A Staley School student team won a case-competition on leadership at International Leadership Association Conference in Brussels, Belgium.
The Staley School of Leadership Studies is home to the 2017 International Leadership Association case competition champions; Lauren Mertz, senior in mass communications, Bailey Porter, senior in biochemistry, Emily Polston, senior in gender women sexuality studies, and Suvana Badgett, junior in entrepreneurship. The student team, coached by faculty member Marcia Hornung, traveled to Brussels, Belgium on October 10th through the 16th to compete in the International Leadership Association Conference to compete in the undergraduate case-competition.
The International Leadership Association Conference (ILA) is an opportunity for students to “showcase their knowledge about leadership through the analysis of a contemporary socio-political-economic problem on the global or national level” (CITE).
The team was tasked with proposing a case about a social issue and a response to that case by preparing a brief and a poster presentation, followed by an invited presentation in the final round. The team began by identifying social issues that they felt they could propose a leadership response to, “That conversation led us to police militarization.
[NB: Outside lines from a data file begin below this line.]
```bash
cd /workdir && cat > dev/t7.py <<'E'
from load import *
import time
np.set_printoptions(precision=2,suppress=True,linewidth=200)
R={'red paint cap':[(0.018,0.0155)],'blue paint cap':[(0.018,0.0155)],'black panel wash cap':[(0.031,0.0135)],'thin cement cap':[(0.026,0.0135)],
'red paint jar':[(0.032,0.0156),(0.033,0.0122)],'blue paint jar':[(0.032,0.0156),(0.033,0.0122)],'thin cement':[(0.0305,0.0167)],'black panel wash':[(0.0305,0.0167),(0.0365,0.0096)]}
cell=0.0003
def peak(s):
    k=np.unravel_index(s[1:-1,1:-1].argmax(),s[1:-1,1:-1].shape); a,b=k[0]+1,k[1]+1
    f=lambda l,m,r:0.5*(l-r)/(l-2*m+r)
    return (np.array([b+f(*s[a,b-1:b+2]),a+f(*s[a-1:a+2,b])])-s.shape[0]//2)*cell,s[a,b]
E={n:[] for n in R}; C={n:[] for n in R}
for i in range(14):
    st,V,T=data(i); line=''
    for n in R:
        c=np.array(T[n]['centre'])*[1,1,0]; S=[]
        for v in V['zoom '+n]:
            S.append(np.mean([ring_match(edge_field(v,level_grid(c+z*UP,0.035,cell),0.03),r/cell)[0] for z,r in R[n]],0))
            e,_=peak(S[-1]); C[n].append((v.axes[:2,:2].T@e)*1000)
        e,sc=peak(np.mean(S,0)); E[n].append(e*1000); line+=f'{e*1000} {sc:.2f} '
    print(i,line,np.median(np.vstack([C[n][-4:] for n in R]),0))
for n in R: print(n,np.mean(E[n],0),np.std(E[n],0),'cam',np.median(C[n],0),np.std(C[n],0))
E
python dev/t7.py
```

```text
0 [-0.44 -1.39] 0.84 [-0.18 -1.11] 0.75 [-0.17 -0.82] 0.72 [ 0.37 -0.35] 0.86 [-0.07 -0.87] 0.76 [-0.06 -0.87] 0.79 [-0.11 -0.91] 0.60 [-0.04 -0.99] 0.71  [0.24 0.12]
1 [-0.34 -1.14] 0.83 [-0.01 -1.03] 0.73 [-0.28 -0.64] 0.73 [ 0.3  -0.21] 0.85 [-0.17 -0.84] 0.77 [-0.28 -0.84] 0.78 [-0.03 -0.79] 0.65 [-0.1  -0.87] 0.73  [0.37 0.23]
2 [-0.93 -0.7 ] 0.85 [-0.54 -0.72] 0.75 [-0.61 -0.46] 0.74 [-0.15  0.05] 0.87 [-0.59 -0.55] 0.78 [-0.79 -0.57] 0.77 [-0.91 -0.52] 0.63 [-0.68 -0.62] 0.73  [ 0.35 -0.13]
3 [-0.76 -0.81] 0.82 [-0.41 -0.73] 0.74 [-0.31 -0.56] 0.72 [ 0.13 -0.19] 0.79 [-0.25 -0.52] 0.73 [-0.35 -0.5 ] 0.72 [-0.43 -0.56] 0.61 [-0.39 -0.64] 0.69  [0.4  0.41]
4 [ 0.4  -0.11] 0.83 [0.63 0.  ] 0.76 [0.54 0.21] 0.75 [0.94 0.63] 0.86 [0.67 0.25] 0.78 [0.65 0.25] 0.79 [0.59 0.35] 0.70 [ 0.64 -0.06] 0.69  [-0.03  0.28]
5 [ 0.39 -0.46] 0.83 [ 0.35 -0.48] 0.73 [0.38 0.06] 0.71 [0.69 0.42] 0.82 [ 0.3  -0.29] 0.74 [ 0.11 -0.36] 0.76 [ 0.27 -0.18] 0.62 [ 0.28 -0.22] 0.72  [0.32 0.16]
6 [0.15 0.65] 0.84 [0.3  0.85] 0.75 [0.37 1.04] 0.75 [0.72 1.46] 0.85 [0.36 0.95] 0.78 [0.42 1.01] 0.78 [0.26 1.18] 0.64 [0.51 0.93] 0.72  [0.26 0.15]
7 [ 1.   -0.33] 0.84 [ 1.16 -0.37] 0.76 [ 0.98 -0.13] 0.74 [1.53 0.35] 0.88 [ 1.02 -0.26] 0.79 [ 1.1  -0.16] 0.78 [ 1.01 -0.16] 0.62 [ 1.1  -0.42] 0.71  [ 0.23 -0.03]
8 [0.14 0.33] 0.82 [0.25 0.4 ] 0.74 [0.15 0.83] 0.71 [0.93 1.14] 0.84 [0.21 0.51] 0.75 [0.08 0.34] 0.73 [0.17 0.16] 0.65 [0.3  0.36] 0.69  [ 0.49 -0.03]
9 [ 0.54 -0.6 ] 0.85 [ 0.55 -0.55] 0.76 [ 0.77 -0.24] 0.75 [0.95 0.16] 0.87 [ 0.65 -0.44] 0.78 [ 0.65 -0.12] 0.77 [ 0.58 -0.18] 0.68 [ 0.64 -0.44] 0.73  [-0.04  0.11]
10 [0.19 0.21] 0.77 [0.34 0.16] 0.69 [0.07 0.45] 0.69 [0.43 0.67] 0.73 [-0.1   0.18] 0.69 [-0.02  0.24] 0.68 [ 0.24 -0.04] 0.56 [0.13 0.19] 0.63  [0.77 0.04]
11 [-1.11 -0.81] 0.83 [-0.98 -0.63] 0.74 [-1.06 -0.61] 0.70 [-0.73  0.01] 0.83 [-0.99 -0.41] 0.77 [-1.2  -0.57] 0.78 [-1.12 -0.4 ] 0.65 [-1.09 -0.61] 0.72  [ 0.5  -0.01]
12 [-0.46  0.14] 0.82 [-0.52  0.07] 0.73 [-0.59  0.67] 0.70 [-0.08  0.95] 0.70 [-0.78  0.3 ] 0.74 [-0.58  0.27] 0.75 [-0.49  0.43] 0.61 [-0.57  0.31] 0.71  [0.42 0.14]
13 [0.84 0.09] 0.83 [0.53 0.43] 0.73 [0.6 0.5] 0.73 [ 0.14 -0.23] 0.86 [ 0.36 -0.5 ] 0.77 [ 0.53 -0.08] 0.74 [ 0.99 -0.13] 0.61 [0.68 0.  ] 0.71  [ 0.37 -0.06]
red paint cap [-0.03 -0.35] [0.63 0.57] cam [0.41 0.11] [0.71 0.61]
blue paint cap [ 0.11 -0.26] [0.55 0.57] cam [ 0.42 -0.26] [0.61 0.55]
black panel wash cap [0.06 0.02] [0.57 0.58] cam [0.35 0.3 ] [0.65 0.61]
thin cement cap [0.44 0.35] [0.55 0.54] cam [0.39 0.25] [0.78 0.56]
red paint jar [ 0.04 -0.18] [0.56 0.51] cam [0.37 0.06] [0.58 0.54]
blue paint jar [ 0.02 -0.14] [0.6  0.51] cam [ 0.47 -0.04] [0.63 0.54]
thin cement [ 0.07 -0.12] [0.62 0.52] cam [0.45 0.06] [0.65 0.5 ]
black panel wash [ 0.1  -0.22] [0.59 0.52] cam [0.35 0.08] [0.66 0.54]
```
We are all passionate about violence against marginalized communities, and in particular when that violence is enacted because people are speaking out against injustice,” Emily Polston said.
The team honed their focus through research, reading, reviewing classroom learning, learning from their majors, and visiting with peers and colleagues about the issue. Eventually, they decided to focus beyond police militarization as a problem and toward police militarization as one symptom of a larger social, political, and economic system.
That larger issue, “we concluded, was polarization – a skew of power between marginalized populations and people that hold power over those communities,” Bailey Porter said.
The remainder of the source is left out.